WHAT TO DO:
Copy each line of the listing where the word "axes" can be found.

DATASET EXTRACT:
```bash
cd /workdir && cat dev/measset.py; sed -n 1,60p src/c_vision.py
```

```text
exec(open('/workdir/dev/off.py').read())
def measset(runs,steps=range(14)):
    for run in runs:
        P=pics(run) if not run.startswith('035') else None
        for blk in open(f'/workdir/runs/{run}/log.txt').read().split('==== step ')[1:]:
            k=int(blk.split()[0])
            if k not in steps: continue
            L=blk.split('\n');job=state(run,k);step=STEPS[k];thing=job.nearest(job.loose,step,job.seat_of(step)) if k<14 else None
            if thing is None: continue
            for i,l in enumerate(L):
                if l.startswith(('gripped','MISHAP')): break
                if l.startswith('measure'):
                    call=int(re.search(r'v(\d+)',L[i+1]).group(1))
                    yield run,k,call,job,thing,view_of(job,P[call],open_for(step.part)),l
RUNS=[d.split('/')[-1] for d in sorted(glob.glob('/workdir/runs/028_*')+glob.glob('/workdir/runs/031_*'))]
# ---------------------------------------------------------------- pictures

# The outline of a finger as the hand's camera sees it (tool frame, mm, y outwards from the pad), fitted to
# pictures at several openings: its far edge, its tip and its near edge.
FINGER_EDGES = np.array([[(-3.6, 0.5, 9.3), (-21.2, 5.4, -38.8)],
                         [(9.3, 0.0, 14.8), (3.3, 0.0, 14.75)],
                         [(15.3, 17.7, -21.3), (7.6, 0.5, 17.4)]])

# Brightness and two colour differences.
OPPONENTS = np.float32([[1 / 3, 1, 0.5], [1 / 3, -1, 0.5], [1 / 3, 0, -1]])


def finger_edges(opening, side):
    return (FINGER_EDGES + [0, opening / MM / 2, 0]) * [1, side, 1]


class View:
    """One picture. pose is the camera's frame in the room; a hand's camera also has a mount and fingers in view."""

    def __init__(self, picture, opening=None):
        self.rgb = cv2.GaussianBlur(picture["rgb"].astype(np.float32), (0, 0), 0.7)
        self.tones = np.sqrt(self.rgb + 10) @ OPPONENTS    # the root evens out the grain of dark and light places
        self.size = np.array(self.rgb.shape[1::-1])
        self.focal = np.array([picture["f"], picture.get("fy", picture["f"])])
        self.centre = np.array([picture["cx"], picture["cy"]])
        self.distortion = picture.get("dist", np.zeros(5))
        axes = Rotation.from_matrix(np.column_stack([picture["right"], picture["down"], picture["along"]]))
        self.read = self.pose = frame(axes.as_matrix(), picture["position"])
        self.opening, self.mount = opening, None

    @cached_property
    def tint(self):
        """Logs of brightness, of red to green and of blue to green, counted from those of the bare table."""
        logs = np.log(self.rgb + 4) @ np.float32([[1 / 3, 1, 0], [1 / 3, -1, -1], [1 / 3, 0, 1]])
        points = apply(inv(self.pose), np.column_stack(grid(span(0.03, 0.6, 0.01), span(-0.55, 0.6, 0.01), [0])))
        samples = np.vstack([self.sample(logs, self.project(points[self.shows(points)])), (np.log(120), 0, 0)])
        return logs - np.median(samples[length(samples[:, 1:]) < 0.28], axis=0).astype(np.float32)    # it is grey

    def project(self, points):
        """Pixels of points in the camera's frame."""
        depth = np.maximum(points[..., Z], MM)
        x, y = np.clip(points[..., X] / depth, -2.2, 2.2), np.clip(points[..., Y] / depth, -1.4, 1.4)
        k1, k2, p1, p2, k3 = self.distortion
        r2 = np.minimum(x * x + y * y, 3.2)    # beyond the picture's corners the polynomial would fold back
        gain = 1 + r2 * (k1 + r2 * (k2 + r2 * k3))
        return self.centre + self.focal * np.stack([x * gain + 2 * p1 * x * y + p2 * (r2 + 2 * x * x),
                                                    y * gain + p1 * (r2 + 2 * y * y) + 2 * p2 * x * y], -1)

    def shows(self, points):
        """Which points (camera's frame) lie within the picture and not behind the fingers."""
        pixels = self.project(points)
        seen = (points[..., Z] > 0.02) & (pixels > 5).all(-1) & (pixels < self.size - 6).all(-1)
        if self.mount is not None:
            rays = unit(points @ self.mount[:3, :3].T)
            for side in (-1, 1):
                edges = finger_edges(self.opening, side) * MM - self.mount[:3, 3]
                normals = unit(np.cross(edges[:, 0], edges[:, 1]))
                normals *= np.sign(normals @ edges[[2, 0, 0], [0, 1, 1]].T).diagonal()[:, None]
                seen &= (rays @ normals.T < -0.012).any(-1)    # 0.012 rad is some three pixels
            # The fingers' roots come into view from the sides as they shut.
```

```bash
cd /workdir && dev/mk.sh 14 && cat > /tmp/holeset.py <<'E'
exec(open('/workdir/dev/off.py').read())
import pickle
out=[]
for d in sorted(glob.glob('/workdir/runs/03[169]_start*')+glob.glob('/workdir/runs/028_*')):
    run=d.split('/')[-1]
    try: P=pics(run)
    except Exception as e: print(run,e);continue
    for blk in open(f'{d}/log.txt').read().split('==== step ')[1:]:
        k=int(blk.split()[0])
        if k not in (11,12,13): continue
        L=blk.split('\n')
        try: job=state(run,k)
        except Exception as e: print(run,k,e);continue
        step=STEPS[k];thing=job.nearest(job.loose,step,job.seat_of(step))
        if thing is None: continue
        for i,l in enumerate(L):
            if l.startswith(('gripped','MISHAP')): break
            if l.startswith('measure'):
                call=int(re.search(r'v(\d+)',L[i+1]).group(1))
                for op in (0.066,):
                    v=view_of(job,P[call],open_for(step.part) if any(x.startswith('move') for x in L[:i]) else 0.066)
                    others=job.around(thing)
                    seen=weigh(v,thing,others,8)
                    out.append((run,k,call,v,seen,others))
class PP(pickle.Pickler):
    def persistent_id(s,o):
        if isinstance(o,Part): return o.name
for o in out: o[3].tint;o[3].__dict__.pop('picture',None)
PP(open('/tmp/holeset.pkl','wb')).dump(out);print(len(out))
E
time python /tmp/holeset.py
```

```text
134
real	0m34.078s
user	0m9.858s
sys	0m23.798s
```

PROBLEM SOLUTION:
        axes = Rotation.from_matrix(np.column_stack([picture["right"], picture["down"], picture["along"]]))
        self.read = self.pose = frame(axes.as_matrix(), picture["position"])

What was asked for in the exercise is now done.